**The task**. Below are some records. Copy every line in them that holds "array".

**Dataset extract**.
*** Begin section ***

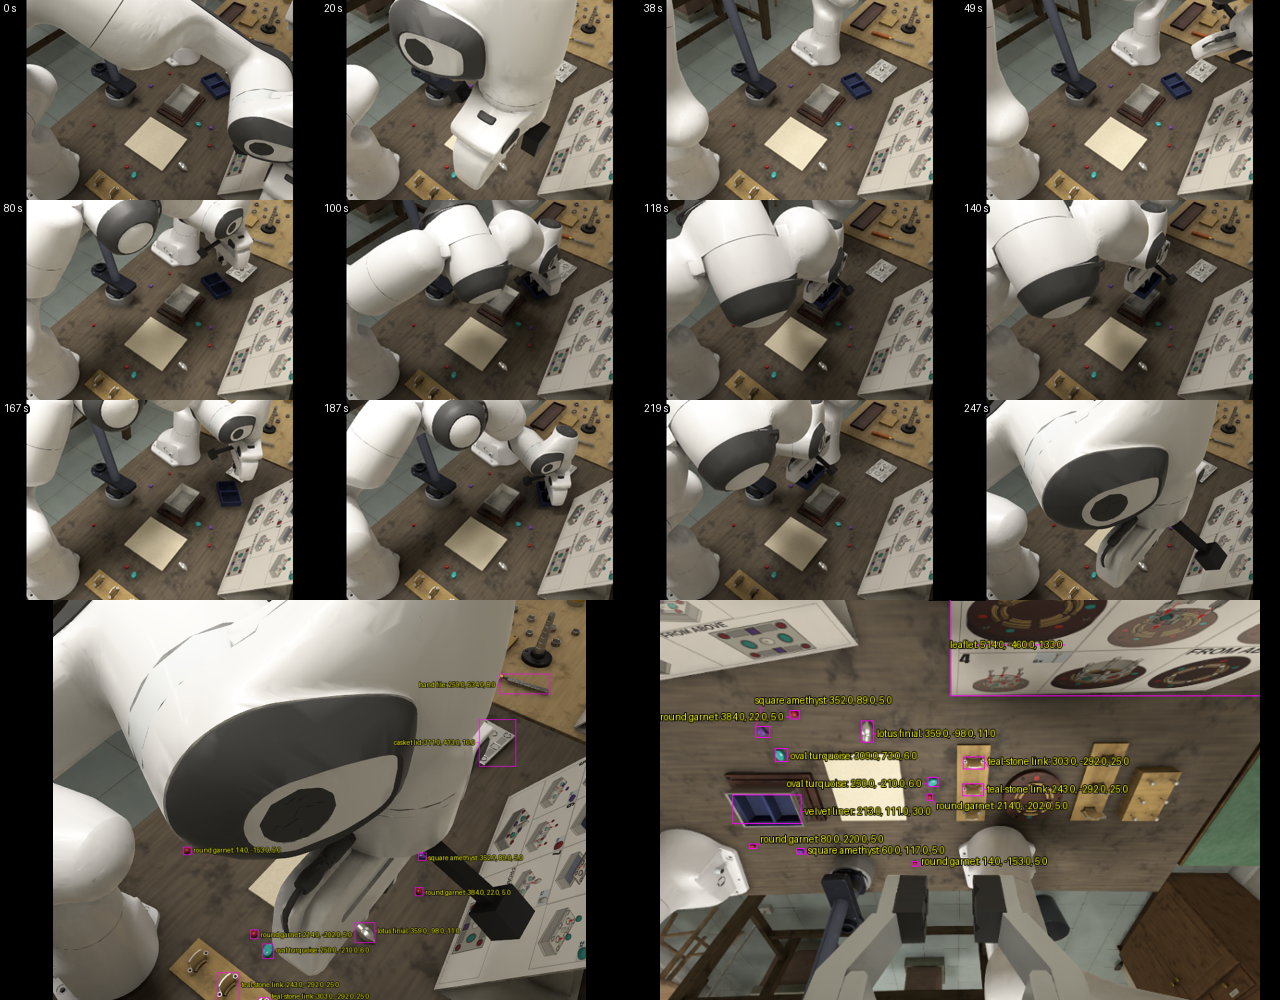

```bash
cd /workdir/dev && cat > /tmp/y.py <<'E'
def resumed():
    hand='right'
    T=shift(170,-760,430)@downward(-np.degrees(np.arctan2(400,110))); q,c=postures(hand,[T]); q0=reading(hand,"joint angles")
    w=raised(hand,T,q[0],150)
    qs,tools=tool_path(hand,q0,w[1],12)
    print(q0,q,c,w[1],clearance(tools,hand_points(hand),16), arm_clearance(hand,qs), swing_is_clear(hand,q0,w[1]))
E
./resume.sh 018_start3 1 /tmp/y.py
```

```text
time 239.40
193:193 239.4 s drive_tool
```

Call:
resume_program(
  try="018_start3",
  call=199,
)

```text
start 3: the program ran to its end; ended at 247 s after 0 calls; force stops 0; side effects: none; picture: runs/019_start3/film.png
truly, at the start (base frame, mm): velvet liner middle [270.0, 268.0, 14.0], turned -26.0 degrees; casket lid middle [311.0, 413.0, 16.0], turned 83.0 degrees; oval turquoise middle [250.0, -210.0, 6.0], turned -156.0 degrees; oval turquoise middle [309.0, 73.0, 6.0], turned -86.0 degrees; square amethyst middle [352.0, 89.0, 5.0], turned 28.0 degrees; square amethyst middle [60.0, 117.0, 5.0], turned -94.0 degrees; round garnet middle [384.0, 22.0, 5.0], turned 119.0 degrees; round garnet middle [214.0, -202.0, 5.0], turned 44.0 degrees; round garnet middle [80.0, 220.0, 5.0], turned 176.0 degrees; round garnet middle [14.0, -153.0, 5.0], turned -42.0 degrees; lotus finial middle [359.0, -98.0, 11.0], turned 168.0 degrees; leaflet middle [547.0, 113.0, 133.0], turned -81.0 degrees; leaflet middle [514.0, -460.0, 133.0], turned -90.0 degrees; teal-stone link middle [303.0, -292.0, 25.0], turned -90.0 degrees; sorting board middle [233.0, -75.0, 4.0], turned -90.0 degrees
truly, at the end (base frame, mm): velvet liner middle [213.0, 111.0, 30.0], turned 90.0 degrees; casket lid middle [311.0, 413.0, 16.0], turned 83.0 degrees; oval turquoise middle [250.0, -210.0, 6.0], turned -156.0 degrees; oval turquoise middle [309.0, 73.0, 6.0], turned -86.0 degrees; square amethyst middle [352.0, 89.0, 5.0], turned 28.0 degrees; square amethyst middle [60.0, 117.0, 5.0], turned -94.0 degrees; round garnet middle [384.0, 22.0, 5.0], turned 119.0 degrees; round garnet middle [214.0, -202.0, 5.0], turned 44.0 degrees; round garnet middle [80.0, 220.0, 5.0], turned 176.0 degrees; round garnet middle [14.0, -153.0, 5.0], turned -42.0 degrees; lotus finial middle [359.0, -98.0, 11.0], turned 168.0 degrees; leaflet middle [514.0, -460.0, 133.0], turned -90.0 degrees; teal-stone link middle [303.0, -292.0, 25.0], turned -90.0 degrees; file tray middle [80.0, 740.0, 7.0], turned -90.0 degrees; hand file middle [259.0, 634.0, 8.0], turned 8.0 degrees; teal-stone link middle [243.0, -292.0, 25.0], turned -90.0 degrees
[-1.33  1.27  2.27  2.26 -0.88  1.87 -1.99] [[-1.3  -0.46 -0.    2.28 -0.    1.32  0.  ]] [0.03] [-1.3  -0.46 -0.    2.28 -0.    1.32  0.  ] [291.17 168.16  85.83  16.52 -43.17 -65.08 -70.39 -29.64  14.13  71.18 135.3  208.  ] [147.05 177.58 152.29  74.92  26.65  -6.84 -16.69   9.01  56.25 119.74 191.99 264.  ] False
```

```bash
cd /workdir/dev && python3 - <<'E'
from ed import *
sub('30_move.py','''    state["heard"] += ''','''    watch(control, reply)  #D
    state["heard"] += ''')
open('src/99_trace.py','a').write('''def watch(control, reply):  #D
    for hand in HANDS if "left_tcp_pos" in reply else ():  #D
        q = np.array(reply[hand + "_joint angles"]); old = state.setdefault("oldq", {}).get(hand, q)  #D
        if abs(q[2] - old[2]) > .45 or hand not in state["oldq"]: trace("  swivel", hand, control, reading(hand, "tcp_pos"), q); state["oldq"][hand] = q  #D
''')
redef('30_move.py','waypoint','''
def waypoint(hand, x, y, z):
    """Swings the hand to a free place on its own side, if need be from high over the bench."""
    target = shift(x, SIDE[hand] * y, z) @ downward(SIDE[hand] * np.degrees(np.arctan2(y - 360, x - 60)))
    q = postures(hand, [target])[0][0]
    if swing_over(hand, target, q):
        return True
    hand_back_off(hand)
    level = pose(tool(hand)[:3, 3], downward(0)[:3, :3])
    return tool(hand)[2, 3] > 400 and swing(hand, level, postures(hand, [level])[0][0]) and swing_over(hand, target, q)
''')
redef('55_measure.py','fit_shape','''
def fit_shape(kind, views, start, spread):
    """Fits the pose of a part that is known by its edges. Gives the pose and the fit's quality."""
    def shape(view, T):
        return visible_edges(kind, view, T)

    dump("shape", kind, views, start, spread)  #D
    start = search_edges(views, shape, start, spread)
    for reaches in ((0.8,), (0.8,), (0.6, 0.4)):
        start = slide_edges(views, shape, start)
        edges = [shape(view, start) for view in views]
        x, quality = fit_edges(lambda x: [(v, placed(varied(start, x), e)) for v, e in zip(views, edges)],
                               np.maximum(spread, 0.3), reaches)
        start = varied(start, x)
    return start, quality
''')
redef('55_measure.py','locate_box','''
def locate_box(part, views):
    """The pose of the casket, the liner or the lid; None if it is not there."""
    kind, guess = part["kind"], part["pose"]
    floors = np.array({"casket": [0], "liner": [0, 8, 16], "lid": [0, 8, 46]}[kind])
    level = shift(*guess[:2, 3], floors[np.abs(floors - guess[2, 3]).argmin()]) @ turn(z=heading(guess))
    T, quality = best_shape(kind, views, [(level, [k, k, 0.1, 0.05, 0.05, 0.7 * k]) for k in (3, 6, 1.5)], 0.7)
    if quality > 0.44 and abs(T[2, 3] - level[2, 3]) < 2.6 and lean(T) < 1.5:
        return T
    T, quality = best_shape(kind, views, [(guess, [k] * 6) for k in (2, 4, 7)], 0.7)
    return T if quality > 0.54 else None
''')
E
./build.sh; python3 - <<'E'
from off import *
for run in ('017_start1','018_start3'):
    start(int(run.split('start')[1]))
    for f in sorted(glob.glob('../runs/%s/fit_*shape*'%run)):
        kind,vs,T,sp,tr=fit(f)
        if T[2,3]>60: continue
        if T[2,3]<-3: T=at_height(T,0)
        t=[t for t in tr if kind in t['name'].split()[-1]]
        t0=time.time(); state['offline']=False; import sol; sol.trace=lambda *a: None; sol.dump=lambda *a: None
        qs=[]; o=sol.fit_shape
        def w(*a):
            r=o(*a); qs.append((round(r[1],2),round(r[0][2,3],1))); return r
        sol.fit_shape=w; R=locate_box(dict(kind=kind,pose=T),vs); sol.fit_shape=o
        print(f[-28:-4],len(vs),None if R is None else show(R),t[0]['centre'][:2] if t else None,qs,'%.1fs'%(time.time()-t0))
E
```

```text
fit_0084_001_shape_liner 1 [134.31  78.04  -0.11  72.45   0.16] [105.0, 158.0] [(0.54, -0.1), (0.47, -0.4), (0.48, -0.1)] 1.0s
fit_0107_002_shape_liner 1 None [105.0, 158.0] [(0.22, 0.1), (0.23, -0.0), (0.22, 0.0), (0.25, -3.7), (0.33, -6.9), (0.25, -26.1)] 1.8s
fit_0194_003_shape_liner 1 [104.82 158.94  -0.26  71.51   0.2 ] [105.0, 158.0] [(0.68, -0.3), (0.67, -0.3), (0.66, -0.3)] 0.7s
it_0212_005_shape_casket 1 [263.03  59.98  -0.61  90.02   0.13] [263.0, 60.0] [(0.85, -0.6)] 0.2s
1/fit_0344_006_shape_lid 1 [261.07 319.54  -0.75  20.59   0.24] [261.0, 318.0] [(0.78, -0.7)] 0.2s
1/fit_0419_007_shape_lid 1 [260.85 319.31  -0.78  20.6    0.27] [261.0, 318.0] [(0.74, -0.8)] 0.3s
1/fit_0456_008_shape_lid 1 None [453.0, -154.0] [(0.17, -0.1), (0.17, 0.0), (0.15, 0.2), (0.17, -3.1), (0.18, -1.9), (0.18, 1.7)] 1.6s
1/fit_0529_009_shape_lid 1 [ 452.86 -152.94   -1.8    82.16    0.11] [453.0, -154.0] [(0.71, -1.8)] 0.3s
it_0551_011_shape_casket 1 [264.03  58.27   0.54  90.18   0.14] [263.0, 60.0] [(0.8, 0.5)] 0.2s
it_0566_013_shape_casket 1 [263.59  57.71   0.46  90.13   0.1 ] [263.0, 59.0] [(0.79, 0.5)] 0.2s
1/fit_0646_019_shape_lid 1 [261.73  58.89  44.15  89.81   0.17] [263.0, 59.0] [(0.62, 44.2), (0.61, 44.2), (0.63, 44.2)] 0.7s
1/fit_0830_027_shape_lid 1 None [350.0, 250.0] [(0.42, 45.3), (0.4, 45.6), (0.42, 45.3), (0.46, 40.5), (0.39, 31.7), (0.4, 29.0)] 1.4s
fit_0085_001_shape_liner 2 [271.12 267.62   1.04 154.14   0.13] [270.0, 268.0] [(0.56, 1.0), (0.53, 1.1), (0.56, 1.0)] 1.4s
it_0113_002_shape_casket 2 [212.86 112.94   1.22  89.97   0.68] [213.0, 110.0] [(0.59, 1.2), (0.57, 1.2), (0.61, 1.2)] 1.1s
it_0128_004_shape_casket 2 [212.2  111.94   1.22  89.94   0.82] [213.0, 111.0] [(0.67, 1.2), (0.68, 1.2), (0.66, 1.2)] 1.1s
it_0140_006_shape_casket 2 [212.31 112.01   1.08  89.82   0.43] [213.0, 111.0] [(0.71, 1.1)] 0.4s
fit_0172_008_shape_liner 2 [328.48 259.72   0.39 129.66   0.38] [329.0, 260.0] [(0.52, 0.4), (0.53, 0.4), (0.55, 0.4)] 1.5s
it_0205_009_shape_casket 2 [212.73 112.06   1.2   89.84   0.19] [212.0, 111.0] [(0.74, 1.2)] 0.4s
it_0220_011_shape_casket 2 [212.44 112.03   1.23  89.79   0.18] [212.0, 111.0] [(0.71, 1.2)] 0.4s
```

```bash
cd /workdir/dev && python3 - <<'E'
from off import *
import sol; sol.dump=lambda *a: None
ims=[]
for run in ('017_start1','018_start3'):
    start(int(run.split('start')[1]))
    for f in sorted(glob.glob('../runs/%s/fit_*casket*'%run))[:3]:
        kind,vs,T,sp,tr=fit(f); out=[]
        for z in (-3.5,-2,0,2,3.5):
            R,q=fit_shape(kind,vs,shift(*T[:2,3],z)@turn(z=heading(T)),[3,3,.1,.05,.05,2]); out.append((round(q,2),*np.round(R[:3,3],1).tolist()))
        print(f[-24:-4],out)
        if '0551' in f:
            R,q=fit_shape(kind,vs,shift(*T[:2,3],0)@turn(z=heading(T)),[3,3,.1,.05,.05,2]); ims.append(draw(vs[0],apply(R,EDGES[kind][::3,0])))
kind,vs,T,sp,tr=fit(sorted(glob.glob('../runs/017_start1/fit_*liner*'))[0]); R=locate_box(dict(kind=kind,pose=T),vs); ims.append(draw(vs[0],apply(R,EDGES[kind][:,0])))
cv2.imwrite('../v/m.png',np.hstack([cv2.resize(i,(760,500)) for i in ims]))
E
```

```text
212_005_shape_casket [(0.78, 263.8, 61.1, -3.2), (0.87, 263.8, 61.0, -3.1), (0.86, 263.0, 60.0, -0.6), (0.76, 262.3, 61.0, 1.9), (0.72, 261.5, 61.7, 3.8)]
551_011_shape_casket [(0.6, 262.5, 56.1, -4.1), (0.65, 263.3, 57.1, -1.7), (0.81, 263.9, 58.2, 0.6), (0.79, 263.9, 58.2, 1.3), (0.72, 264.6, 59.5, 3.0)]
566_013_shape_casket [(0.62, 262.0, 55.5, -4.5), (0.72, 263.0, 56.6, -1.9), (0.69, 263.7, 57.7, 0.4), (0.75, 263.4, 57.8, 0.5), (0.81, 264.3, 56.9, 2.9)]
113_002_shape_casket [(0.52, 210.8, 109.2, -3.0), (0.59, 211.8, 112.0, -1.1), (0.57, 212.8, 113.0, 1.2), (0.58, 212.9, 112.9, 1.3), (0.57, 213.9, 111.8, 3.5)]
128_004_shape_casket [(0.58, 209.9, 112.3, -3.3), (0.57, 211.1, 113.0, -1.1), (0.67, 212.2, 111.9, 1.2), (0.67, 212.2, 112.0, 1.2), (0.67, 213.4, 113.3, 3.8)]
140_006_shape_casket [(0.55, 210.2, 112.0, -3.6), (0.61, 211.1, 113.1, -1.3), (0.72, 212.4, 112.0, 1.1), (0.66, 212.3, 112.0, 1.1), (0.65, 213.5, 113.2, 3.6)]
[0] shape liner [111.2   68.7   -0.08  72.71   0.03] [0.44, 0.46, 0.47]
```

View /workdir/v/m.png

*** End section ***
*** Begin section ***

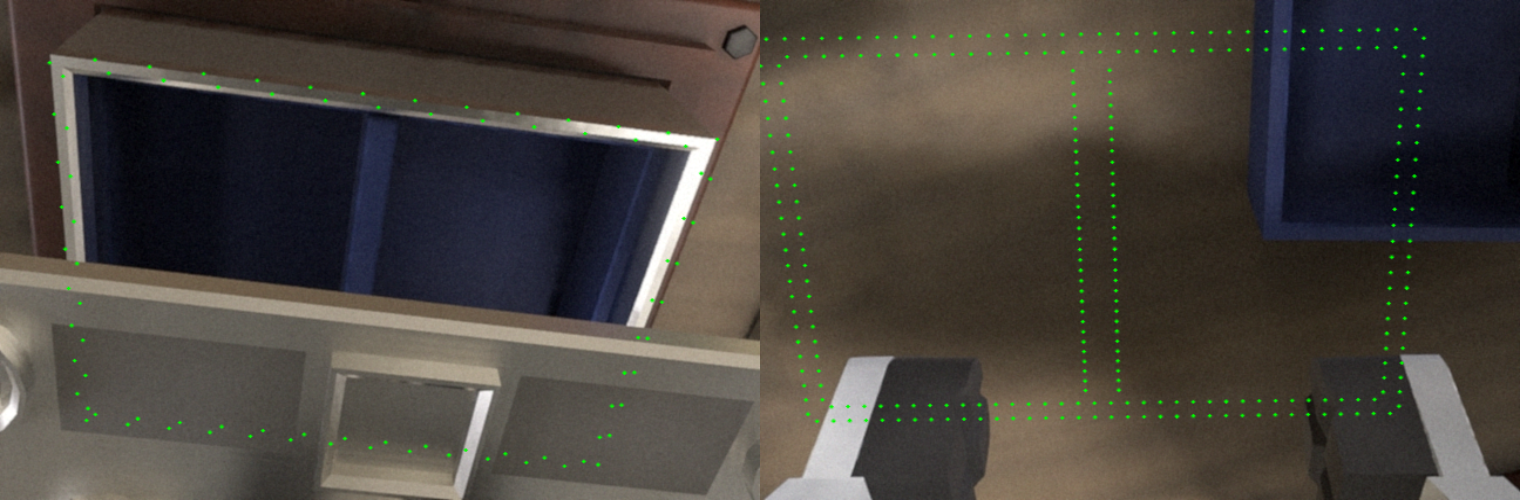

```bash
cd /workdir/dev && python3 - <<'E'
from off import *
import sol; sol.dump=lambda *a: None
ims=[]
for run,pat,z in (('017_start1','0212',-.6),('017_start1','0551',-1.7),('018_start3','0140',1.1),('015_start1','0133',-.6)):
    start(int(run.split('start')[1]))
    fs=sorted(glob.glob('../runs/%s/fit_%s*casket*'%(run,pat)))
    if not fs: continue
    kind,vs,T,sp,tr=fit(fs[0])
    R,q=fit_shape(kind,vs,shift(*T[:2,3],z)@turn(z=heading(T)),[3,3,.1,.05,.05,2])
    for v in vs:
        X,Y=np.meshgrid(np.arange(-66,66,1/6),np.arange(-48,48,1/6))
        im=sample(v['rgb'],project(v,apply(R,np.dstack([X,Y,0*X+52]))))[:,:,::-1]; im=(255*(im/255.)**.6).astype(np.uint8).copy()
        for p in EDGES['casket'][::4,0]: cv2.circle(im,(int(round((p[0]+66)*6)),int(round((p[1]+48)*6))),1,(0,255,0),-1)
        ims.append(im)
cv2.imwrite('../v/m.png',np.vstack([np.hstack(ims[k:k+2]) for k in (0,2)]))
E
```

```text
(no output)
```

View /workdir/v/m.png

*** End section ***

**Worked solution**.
        q = np.array(reply[hand + "_joint angles"]); old = state.setdefault("oldq", {}).get(hand, q)  #D
    floors = np.array({"casket": [0], "liner": [0, 8, 16], "lid": [0, 8, 46]}[kind])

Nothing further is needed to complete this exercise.